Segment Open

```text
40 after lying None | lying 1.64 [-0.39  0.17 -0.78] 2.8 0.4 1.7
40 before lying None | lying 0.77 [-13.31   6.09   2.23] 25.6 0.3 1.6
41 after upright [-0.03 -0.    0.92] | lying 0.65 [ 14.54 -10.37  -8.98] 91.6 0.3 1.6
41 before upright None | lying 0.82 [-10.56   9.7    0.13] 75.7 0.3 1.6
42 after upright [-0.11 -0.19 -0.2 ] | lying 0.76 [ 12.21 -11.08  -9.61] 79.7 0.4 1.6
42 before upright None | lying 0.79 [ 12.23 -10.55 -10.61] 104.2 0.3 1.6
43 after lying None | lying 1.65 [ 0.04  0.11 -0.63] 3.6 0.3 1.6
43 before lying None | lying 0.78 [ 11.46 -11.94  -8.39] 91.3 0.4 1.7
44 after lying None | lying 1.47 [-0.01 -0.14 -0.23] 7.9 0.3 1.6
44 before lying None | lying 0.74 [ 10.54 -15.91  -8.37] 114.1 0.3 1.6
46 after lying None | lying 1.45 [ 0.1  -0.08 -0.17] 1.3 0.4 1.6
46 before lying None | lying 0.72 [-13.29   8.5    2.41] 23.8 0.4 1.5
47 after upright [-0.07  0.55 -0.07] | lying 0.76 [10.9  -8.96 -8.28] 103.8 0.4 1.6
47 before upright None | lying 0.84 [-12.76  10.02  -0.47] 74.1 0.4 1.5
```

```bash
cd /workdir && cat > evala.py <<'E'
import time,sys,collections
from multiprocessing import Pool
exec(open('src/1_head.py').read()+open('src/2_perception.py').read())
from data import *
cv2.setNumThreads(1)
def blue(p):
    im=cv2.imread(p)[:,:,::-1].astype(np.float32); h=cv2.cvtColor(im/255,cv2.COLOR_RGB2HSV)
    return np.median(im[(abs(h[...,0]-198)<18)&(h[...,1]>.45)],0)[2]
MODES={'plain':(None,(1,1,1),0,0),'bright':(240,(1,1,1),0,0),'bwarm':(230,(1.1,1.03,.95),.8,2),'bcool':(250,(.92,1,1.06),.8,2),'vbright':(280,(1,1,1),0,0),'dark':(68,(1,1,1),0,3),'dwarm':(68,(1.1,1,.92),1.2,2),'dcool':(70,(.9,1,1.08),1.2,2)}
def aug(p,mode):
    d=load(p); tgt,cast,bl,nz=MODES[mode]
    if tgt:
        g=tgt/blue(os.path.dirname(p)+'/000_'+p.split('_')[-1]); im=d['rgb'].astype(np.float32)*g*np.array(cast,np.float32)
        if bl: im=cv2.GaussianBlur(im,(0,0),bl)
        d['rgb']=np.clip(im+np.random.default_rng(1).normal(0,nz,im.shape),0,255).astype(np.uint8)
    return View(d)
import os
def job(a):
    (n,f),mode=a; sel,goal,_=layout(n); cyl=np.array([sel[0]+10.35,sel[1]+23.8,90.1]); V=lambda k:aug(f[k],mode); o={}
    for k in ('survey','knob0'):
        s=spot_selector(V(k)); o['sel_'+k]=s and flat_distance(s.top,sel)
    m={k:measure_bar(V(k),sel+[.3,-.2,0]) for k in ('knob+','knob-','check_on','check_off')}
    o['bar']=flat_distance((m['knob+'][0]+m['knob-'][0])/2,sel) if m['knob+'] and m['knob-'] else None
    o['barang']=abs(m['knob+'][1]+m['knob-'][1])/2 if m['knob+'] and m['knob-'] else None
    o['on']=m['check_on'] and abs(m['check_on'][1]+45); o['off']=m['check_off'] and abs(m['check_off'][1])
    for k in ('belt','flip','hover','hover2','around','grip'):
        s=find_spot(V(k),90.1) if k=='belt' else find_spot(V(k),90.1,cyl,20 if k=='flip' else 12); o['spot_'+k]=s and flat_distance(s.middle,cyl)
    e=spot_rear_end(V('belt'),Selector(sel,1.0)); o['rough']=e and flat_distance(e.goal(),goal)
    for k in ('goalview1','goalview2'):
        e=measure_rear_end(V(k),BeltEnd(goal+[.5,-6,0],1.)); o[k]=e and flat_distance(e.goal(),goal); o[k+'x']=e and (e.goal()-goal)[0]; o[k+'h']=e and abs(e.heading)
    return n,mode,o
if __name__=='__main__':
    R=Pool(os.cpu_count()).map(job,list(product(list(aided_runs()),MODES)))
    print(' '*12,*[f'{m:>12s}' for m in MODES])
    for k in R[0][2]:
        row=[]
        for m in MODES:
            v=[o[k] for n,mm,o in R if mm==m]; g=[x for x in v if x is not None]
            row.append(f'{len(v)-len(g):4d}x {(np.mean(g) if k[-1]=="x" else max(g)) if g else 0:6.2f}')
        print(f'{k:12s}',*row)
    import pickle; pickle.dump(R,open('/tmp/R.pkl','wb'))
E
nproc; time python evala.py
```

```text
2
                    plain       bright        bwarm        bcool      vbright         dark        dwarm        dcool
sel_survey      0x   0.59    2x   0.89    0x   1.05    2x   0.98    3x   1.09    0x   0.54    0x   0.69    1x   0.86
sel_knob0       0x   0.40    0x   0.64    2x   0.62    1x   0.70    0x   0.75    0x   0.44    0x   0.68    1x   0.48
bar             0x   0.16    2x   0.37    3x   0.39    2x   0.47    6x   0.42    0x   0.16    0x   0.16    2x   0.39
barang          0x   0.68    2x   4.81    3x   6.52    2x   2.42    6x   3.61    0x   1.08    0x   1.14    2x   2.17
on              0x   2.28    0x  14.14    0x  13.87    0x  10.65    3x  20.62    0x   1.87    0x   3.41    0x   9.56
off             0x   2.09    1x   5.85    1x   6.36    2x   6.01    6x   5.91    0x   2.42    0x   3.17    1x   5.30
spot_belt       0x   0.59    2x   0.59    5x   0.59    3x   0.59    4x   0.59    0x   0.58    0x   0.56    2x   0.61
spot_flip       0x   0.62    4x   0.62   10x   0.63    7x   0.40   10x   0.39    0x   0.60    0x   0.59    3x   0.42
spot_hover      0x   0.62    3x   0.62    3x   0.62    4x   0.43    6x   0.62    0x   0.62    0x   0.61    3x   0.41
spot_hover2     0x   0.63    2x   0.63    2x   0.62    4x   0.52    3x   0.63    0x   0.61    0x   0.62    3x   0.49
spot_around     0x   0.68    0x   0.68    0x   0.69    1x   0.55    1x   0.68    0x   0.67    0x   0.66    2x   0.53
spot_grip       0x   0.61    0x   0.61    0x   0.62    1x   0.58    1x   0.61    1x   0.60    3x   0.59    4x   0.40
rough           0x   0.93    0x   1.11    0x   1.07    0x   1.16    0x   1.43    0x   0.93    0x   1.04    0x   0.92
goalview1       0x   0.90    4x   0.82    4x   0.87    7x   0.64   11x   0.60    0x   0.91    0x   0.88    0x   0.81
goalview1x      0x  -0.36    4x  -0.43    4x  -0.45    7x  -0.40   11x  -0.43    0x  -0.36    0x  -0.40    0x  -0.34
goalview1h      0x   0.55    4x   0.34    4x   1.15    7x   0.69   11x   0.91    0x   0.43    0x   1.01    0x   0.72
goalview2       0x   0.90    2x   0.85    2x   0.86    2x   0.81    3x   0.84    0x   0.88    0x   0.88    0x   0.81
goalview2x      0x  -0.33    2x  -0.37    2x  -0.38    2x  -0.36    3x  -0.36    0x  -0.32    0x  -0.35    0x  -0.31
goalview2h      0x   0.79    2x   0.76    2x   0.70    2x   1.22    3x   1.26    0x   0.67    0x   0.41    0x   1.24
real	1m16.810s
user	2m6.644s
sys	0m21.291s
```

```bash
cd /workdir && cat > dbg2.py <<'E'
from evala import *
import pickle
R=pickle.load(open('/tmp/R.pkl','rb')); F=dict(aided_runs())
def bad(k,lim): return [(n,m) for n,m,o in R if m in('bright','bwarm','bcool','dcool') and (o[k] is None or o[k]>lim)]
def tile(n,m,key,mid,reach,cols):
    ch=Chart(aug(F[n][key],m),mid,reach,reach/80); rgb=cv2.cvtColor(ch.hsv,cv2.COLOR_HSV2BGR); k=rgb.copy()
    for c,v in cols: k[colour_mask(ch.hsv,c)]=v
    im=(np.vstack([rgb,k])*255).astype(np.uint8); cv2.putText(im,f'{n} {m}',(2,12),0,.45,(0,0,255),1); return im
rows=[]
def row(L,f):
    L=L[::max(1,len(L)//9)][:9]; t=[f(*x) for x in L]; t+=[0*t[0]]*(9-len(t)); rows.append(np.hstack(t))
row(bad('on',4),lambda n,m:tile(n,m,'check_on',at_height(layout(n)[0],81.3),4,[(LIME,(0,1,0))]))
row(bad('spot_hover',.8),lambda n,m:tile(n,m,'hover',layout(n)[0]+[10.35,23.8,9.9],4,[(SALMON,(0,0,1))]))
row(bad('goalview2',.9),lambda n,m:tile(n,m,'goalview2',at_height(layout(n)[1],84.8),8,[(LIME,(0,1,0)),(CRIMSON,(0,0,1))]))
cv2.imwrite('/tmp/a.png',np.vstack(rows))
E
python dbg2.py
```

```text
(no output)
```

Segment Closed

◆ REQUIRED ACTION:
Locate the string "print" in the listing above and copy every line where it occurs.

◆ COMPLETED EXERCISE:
    print(' '*12,*[f'{m:>12s}' for m in MODES])
        print(f'{k:12s}',*row)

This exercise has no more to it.